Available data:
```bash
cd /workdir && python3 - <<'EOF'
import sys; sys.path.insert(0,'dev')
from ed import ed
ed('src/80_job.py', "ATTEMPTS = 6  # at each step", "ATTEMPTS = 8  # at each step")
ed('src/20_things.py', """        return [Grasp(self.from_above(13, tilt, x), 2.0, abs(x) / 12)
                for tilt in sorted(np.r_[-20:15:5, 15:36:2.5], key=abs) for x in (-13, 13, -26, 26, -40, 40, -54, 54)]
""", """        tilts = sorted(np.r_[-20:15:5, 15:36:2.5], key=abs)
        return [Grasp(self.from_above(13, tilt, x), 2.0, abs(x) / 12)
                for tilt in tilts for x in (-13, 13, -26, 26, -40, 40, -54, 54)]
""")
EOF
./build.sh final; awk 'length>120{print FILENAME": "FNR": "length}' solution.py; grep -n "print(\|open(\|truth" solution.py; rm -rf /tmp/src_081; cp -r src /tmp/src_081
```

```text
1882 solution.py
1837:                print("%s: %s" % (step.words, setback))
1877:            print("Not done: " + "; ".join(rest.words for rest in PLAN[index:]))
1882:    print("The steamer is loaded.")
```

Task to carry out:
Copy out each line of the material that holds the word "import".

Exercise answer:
import sys; sys.path.insert(0,'dev')
from ed import ed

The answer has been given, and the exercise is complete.